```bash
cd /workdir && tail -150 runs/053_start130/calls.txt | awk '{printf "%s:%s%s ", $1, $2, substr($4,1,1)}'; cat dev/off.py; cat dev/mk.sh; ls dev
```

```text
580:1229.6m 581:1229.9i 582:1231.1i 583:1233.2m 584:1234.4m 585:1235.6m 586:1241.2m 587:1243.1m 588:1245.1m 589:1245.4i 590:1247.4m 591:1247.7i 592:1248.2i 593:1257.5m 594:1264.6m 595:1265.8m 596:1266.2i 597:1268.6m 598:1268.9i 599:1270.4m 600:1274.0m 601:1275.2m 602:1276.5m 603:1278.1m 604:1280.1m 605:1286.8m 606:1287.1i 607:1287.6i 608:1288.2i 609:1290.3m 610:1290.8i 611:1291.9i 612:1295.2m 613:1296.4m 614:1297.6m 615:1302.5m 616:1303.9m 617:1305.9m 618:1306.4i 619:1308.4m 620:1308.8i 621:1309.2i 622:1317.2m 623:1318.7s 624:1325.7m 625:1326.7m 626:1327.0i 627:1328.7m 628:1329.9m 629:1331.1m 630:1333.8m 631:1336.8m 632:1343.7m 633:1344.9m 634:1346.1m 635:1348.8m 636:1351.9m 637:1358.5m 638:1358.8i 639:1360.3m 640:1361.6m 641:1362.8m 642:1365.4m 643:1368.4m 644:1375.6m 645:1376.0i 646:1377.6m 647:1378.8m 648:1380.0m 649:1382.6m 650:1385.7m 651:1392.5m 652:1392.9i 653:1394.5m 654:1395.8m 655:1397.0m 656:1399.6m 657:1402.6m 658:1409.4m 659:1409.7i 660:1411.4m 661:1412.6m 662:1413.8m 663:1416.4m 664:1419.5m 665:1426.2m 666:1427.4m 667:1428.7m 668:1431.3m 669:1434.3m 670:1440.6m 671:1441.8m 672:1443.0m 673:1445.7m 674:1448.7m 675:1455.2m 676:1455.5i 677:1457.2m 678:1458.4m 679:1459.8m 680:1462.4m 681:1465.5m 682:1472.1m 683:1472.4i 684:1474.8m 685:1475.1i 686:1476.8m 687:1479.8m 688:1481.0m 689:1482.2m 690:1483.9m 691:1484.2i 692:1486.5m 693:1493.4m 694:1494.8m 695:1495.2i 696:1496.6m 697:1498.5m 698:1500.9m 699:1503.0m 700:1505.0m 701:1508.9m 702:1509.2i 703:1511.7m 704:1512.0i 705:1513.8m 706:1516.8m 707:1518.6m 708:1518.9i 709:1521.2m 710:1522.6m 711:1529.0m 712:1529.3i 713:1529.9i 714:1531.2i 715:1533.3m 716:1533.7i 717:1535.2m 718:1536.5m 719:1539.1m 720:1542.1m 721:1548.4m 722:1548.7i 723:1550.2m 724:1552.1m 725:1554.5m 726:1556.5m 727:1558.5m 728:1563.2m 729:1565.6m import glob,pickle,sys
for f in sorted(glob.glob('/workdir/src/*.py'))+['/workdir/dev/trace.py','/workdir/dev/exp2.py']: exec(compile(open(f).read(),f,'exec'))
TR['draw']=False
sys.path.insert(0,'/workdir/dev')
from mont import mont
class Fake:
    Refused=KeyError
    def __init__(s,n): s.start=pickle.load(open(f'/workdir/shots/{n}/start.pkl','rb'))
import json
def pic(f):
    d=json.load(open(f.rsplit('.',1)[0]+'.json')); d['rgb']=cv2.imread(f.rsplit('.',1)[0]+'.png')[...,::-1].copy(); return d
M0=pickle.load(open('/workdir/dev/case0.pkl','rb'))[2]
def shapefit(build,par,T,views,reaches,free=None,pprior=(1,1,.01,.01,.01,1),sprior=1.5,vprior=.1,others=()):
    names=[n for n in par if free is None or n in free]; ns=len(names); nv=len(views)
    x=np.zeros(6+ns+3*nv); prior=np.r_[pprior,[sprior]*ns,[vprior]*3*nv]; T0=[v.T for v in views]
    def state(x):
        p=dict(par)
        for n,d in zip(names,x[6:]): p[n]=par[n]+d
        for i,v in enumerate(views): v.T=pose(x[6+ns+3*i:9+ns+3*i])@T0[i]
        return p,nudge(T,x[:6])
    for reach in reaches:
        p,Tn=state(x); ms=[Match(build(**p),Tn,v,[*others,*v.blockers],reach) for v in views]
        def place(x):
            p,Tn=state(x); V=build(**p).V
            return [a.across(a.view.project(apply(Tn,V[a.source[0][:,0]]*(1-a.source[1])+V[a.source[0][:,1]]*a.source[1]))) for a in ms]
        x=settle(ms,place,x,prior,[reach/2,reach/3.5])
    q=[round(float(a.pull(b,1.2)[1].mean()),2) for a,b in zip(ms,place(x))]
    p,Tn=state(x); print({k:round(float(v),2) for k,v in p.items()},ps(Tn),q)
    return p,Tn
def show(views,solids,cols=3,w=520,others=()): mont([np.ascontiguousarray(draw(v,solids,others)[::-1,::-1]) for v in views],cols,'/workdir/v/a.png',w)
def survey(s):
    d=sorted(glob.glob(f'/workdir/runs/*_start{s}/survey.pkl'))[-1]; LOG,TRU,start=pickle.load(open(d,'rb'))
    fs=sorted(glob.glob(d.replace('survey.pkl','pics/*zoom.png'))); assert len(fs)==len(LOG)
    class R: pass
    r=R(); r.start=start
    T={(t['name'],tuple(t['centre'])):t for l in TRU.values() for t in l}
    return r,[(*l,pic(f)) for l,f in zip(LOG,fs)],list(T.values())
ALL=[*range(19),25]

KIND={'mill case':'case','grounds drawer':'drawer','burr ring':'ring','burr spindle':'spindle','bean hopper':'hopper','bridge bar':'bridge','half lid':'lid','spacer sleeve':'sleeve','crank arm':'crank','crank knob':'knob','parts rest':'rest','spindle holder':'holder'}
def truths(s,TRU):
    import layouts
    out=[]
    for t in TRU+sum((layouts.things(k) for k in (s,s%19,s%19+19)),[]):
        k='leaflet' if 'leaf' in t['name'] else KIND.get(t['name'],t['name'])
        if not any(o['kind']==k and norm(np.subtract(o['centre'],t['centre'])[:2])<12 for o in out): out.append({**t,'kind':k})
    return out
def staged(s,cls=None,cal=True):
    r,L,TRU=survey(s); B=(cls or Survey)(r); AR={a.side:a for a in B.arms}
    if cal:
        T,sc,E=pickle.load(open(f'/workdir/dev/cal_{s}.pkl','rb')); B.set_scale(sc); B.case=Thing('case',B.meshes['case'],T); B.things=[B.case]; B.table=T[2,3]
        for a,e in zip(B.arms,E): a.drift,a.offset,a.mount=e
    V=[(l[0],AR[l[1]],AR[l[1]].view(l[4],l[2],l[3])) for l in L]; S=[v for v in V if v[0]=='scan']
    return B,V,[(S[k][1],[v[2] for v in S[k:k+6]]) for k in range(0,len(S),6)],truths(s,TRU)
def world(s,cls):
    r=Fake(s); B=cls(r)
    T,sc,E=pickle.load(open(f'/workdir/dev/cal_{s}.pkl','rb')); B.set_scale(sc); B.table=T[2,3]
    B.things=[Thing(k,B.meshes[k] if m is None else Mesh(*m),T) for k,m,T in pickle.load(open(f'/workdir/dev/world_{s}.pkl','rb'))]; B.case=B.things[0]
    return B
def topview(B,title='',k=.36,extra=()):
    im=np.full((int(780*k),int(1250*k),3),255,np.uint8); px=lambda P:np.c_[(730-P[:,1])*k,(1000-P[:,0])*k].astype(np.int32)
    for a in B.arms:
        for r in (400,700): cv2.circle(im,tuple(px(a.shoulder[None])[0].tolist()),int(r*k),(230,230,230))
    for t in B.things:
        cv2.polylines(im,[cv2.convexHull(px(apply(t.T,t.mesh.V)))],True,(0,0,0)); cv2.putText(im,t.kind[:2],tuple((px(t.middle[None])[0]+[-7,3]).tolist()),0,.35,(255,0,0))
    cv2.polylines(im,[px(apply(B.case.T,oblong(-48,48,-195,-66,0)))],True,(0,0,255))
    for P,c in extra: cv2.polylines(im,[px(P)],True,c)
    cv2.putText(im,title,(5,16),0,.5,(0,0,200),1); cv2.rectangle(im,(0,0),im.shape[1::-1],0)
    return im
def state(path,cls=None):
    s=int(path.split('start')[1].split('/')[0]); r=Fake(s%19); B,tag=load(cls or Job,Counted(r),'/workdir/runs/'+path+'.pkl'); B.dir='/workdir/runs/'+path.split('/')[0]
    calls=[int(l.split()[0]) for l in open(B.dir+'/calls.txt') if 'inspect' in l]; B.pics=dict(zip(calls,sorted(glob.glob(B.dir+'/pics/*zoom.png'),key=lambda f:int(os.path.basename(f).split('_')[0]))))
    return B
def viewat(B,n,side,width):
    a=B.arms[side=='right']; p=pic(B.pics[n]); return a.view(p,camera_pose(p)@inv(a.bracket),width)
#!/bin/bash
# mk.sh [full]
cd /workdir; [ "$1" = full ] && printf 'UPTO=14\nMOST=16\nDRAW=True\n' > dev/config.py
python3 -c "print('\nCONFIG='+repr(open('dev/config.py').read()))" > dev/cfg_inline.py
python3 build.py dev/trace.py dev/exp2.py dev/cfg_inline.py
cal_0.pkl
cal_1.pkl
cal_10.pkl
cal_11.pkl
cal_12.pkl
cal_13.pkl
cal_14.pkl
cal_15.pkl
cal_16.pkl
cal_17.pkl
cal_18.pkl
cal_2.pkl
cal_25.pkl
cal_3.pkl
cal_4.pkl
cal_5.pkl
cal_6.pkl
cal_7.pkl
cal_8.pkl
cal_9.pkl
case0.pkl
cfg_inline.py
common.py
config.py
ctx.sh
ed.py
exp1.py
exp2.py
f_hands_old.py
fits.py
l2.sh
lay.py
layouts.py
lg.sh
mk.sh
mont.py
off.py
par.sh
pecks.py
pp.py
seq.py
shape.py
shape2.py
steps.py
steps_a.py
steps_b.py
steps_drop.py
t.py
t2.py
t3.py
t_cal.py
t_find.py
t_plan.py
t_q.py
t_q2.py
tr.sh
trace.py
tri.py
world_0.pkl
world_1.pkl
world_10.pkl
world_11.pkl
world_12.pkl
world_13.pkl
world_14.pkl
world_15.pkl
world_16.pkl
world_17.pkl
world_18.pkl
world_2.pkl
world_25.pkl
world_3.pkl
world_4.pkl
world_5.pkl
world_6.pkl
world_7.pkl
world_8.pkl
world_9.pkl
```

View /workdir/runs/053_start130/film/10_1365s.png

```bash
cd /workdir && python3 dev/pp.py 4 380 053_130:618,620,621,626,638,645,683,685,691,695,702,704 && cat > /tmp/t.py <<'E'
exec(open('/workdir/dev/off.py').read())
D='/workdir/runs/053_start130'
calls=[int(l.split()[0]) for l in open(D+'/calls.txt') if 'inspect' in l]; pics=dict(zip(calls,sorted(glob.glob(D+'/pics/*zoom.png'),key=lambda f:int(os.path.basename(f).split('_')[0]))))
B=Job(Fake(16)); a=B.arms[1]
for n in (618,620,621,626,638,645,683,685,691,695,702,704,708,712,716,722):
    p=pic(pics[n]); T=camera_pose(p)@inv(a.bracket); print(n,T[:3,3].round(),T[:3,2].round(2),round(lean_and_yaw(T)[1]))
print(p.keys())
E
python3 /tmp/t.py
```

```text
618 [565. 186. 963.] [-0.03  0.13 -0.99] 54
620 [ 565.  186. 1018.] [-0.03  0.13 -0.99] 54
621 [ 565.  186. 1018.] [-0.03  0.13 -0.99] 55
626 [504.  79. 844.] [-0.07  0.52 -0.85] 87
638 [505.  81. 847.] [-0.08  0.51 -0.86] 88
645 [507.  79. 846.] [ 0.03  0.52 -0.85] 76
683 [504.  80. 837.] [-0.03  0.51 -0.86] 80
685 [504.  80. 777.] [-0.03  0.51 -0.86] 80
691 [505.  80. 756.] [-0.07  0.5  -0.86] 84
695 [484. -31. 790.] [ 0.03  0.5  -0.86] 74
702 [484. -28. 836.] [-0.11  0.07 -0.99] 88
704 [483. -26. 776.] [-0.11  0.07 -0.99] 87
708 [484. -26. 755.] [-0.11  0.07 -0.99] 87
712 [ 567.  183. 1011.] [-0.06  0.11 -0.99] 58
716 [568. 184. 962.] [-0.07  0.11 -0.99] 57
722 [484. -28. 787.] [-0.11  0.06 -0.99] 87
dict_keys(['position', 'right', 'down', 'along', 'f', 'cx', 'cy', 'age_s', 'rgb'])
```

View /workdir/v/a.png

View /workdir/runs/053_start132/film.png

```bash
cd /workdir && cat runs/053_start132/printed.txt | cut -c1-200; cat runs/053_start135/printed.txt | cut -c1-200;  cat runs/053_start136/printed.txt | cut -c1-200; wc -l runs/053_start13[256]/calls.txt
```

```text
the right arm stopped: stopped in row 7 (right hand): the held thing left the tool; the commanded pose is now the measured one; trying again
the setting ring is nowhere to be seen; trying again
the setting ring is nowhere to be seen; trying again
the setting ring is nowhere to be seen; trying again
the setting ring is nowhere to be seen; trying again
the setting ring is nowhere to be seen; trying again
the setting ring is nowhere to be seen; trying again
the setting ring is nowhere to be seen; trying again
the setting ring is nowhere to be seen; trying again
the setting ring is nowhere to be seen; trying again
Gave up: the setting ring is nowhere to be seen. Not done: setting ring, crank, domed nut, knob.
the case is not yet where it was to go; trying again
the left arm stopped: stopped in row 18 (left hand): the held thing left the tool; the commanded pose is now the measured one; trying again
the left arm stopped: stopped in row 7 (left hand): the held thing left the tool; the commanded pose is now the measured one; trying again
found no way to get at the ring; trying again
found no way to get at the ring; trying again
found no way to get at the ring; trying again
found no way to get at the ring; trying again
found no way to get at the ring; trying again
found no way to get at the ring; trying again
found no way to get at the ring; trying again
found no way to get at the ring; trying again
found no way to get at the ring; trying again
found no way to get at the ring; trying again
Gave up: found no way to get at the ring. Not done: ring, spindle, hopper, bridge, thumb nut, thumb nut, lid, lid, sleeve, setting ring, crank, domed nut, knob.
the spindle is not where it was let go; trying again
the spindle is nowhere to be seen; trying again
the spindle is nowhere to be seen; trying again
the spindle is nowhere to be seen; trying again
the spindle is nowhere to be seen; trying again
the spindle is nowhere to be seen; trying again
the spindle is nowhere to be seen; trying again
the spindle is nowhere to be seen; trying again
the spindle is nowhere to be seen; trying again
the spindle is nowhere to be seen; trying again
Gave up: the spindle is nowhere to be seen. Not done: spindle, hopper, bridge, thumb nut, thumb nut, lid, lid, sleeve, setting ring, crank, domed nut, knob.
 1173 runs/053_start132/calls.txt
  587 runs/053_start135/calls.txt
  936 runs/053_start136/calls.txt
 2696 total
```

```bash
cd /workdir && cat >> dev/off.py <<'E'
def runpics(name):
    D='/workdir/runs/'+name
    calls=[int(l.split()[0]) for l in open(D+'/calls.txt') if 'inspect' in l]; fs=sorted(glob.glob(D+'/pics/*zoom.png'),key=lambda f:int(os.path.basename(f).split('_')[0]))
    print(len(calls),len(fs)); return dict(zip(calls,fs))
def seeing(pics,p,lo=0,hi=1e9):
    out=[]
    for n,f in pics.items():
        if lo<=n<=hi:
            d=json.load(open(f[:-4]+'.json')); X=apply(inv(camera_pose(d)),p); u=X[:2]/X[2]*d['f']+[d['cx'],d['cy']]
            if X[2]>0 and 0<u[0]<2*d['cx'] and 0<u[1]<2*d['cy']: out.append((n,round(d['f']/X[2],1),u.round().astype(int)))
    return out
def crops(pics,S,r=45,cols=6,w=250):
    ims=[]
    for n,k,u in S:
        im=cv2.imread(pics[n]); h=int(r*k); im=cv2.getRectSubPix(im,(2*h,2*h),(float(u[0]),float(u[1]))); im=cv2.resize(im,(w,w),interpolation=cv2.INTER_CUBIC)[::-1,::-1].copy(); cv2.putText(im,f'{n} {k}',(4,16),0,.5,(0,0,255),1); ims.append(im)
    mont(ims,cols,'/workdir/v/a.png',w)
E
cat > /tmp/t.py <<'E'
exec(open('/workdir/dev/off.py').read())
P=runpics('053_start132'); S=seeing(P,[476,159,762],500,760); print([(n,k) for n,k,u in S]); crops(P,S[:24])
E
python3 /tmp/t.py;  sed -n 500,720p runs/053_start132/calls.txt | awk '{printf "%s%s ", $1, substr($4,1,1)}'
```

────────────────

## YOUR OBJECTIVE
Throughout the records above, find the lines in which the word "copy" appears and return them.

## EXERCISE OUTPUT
    d=json.load(open(f.rsplit('.',1)[0]+'.json')); d['rgb']=cv2.imread(f.rsplit('.',1)[0]+'.png')[...,::-1].copy(); return d
        im=cv2.imread(pics[n]); h=int(r*k); im=cv2.getRectSubPix(im,(2*h,2*h),(float(u[0]),float(u[1]))); im=cv2.resize(im,(w,w),interpolation=cv2.INTER_CUBIC)[::-1,::-1].copy(); cv2.putText(im,f'{n} {k}',(4,16),0,.5,(0,0,255),1); ims.append(im)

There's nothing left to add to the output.